United States v. Long, 030509 FED5, 07-31131
|Party Name:||UNITED STATES OF AMERICA Plaintiff-Appellee v. STEPHEN MICHAEL LONG Defendant-Appellant|
|Case Date:||March 05, 2009|
|Court:||United States Courts of Appeals, Court of Appeals for the Fifth Circuit|
REVISED MARCH 20, 2009.
Appeal from the United States District Court for the Western District of Louisiana
Before WIENER, GARZA, and DeMOSS, Circuit Judges.
WIENER, Circuit Judge:
At the heart of this appeal lies the question whether the district court erred reversibly in denying Defendant-Appellant Stephen Michael Long his requested insanity instruction to the jury. In our de novo review of this purely legal question, we must at all times keep as front lets before our eyes the overarching core distinction of this appeal: It is not a garden-variety fact issue of sufficiency of the evidence to support a jury's finding on insanity; rather, it is the legal issue whether the district court, as gatekeeper and not as factfinder, should have granted the defendant's request to put his affirmative defense of insanity to the jury in the first place. With this distinction ever present in our minds, we proceed with our non-deferential, de novo review.

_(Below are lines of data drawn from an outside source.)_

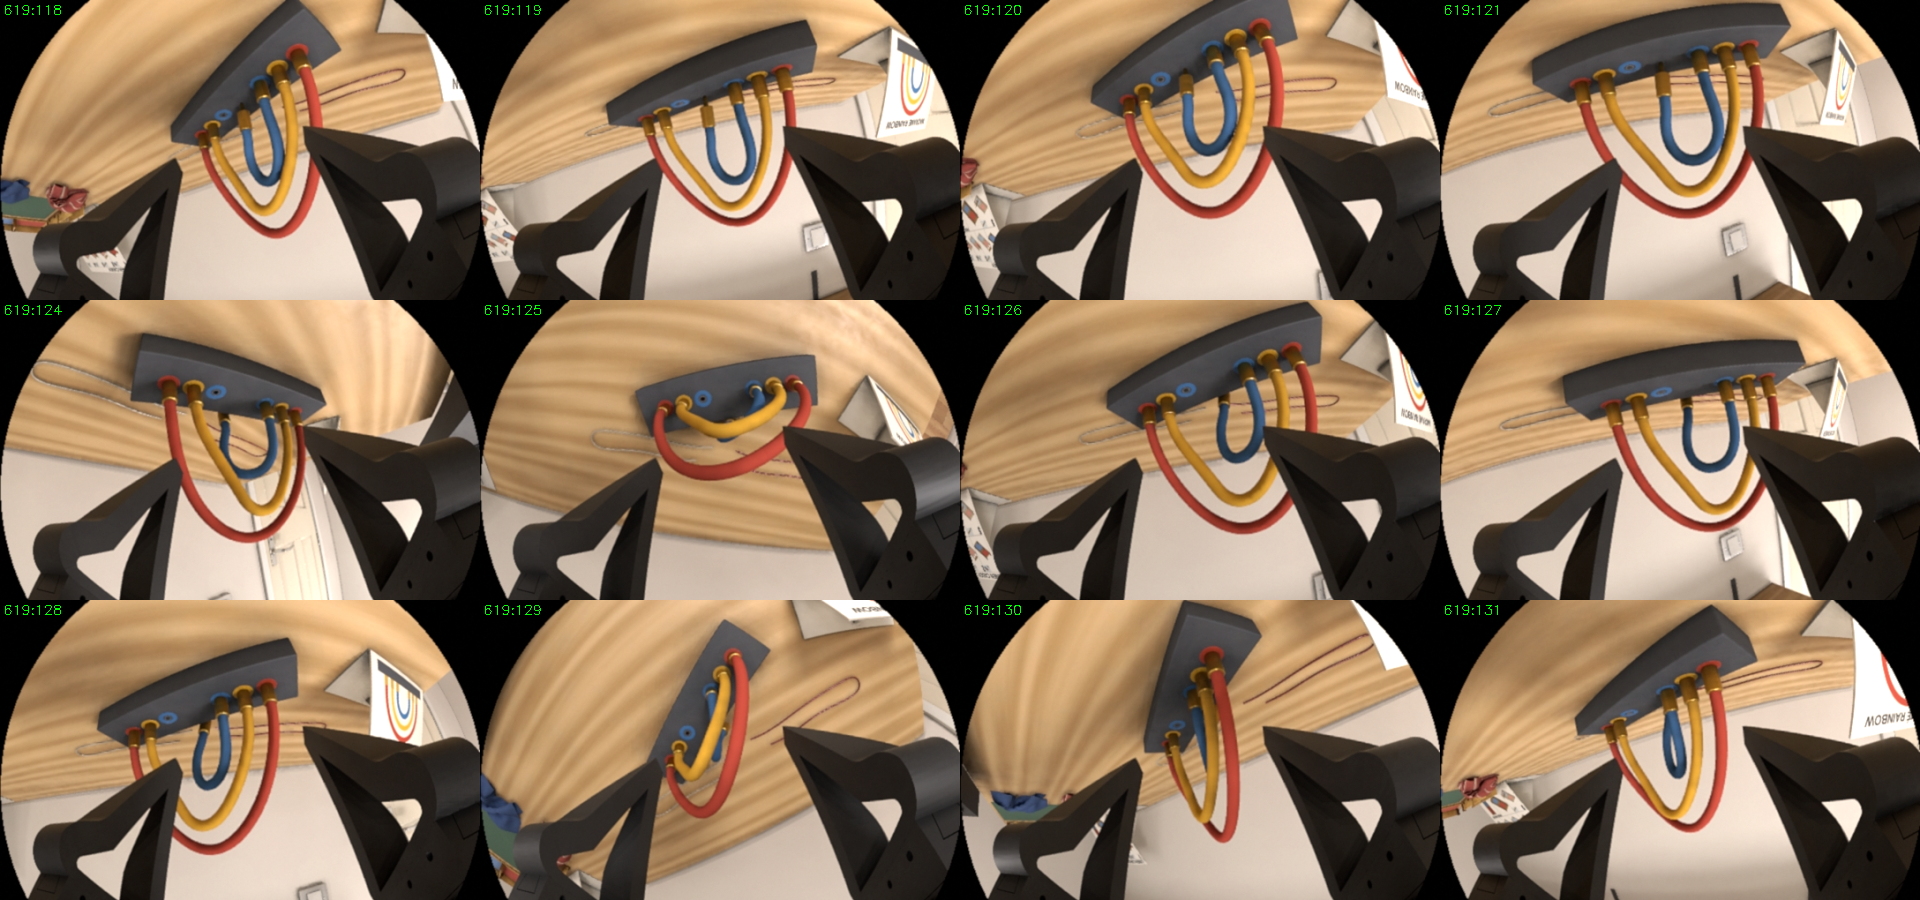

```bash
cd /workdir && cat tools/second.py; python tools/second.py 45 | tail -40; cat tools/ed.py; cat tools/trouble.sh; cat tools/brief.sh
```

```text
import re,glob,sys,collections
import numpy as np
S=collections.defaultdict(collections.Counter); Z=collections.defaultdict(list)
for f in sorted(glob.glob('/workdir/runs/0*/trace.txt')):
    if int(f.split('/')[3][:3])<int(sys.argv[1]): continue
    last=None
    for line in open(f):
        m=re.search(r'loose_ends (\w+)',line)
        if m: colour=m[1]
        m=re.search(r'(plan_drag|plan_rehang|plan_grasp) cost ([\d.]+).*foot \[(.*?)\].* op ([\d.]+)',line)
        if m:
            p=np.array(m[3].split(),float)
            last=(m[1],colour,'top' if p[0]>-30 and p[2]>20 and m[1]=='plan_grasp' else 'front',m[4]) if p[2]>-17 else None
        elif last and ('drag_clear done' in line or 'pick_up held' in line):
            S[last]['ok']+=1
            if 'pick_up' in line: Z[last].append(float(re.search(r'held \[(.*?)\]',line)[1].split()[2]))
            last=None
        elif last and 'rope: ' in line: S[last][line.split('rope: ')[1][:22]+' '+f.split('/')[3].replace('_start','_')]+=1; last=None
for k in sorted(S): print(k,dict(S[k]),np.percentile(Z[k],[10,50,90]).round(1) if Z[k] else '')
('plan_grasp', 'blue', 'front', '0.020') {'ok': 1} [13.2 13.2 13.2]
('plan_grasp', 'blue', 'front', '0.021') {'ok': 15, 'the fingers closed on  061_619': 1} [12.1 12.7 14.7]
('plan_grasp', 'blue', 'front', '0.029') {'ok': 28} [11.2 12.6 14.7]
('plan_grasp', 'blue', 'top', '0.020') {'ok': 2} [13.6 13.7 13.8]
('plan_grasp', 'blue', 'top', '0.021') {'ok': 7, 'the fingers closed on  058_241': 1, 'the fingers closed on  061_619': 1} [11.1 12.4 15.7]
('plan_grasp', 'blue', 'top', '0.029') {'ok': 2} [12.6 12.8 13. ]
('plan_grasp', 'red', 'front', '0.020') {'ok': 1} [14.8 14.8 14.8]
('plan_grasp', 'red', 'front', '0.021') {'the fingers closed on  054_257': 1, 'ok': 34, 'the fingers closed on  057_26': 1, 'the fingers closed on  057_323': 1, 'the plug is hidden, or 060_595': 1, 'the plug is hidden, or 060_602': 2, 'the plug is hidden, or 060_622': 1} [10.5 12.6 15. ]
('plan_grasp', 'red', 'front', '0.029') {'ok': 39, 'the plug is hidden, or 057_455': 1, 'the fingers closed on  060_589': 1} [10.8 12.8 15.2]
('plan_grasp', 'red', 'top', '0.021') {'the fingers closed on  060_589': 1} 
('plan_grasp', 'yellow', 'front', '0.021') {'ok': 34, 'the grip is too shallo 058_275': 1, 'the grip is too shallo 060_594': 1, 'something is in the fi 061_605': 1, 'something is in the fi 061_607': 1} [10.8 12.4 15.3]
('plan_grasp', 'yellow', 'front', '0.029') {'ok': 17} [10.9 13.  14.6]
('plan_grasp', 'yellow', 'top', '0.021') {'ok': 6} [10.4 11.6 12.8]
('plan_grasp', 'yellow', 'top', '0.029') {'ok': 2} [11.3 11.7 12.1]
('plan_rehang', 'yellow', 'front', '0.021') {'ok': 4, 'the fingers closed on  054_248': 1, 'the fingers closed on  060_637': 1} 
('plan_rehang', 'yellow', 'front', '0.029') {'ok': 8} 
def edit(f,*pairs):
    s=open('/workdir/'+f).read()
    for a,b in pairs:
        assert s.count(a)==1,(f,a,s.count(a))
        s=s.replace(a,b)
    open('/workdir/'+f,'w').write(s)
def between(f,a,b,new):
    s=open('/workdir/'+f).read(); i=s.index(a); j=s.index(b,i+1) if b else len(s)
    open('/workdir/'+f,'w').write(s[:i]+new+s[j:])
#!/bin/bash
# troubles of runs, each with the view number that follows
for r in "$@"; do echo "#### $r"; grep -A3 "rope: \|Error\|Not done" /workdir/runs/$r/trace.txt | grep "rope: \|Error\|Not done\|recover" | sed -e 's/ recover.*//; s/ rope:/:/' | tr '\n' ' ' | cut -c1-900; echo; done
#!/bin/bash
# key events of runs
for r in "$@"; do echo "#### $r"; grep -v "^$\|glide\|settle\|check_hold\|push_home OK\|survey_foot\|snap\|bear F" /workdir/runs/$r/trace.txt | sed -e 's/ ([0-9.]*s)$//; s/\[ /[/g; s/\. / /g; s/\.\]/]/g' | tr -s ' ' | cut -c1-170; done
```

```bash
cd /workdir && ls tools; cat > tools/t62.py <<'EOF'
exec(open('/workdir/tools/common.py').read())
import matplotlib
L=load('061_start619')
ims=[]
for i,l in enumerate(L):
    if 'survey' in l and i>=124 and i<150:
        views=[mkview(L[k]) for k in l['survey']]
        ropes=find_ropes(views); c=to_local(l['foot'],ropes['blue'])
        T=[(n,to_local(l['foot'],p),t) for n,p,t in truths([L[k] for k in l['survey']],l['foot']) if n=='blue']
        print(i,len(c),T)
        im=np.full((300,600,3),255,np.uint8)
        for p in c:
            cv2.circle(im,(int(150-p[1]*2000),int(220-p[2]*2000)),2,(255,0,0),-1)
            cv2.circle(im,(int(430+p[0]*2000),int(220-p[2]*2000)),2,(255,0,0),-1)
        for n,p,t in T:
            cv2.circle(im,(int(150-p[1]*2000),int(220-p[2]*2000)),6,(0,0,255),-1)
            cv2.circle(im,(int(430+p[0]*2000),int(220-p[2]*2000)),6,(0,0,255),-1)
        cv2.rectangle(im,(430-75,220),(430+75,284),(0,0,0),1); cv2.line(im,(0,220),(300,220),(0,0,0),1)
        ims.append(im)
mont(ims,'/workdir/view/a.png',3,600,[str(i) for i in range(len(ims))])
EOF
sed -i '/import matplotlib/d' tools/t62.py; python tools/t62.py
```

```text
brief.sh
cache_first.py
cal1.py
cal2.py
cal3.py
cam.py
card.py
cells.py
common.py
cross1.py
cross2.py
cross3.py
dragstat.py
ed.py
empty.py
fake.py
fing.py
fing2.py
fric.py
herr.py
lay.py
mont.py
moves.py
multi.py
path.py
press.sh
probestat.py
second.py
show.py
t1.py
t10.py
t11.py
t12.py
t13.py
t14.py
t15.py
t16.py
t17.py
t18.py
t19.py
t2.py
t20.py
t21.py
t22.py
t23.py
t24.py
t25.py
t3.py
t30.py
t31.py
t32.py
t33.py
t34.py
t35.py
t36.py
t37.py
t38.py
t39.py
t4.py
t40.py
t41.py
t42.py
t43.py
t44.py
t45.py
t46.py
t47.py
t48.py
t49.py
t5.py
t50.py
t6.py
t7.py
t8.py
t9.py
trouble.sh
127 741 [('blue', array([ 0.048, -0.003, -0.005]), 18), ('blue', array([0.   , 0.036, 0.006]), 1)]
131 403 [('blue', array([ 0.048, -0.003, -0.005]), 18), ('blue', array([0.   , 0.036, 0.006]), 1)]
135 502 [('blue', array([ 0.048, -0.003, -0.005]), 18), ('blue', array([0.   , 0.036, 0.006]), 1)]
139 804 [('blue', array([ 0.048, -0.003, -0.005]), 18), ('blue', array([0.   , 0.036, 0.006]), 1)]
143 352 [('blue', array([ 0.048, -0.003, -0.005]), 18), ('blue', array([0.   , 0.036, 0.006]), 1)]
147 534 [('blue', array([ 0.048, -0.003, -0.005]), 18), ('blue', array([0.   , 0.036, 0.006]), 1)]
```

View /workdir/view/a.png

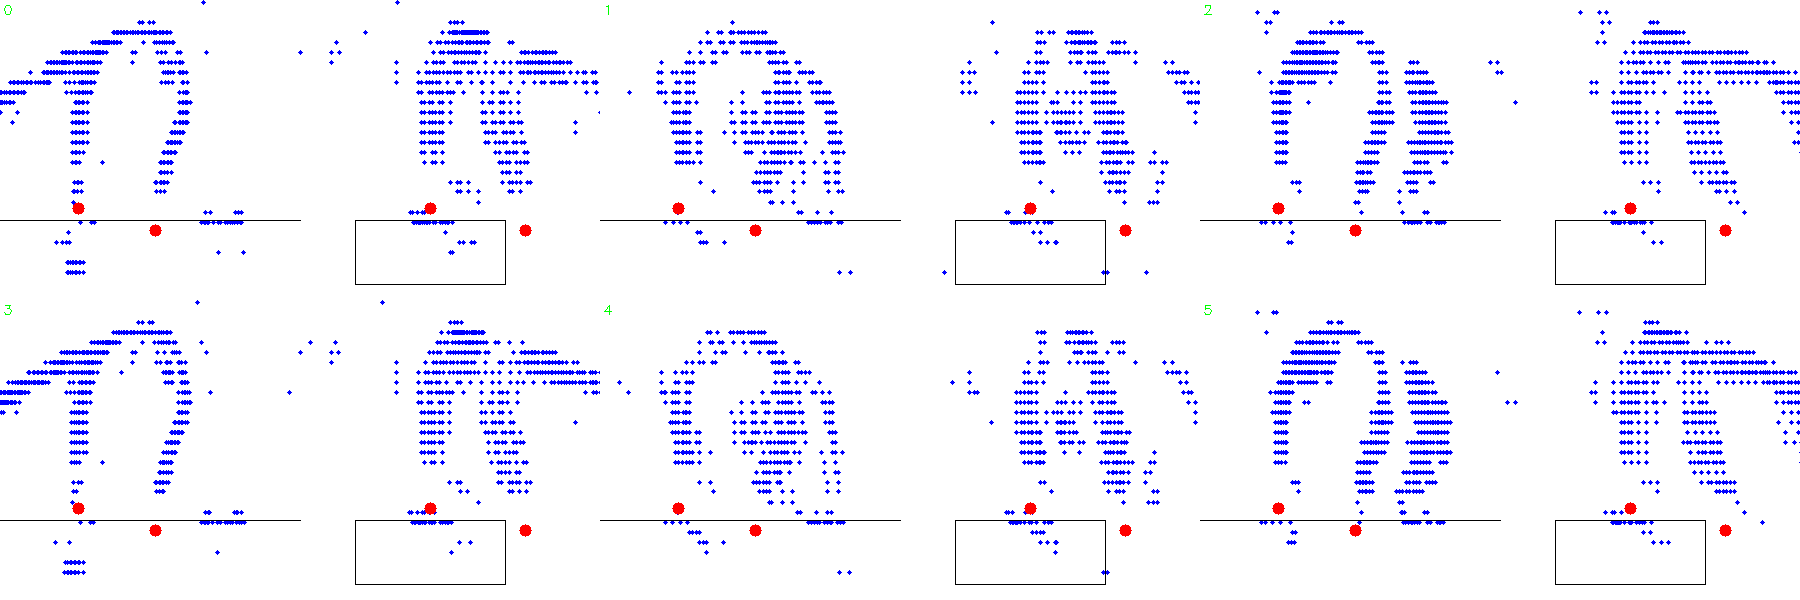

Long was charged with thirty-eight counts of threatening to use a weapon of mass destruction, thirty-seven counts of mailing threatening communications, and four counts of transmitting threats by wire, in violation of 18 U.S.C. §§ 875(c), 876, and 2332a(a)(2). These charges arose from mailings that he made to approximately 200 persons in Lafayette, Louisiana and elsewhere, which mailings contained a white powder, bomb threats, and rambling diatribes about politics, child abuse, and terrorism. Long attempted to mount an affirmative defense of legal insanity, but, after he presented his evidence at trial, the district court refused to give an insanity instruction to the jury. In the absence of that instruction, the jury convicted Long on all counts. He timely appealed, claiming that the district court's refusal to give the insanity instruction was reversible error. We address today only Long's entitlement to a jury determination on insanity, not whether a jury would have or should have found him insane. Satisfied that, as a matter of law, Long presented sufficient evidence to entitle him to have the trial court instruct the jury to determine whether Long was legally insane, we reverse his convictions and remand for further consistent proceedings.
I. FACTS AND PROCEEDINGS
Together, Long and the government adduced the following facts. In April 2002, threatening letters containing a white powder — later identified as harmless baby powder — were received by residents in the Lafayette, Louisiana area and elsewhere. The letters spoke of al Qaeda and bombs planted throughout Lafayette (no bombs were ever found), and also made reference to Cipro (a drug used to treat anthrax infections) and to The Anarchist Cookbook. Because the attacks of September 11, 2001 ("9/11") and the 2001 anthrax mailings were still fresh in the minds of the public, the letters caused widespread panic in the region.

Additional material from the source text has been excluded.